Realistically this was not going to happen in less than 3 years. How do we know this? Even the biggest computer manufacturer in the world, IBM, with vast experience in chip design and far more resources than Commodore, took 3 years to develop VGA after EGA came out in 1984 - and VGA was a much simpler design than AGA.

On the software side, Commodore faced a much harder task than IBM did with VGA (which just needed a BIOS ROM to use the new screen modes). Workbench 2.0 was a major rewrite of the OS. It was released in late 1990 with the A3000. Had AGA support been necessary it probably would have taken longer.
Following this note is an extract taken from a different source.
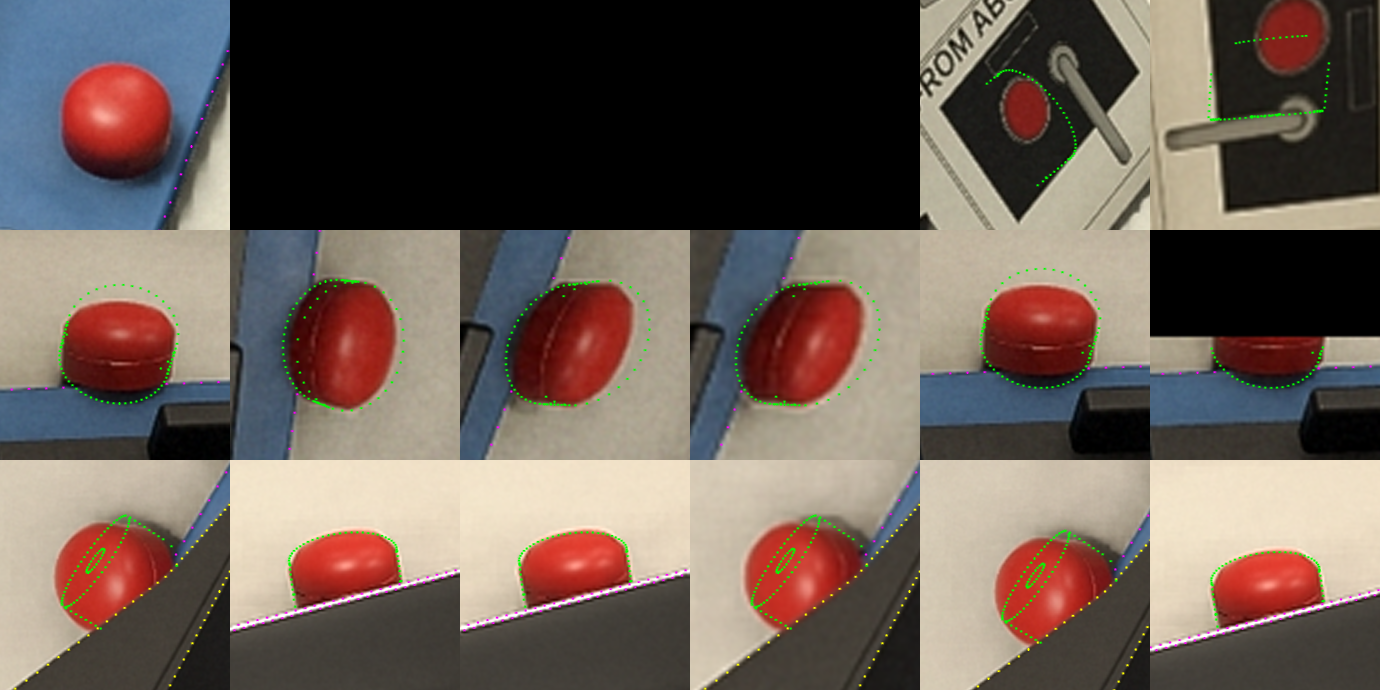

I think the earliest AGA could have been released was late 1991. Dave Haynie says the development of AA/AGA was paused sometime in 1991 by 'human bus error' Bill Sydnes, then restarted in 1992 when his plan to introduce mid-range A3000 style Amigas failed. This is the only time that realistically could have been saved.

But let's say they did manage it in 1990. At that time the A500 was still selling well with numbers increasing, and OCS software was still getting better. It would be foolish to withdraw the A500 when demand was still high, and it would take a while for AGA to take over. So how much difference would it make? I suspect not much. OCS would still be the 'lowest common denominator' that games were made for. OTOH 1990 was the year that VGA games like Monkey Island and King's Quest V were released. Perhaps if an Amiga which was capable of running such games in 256 colors was available then it might have revitalized the Amiga games market.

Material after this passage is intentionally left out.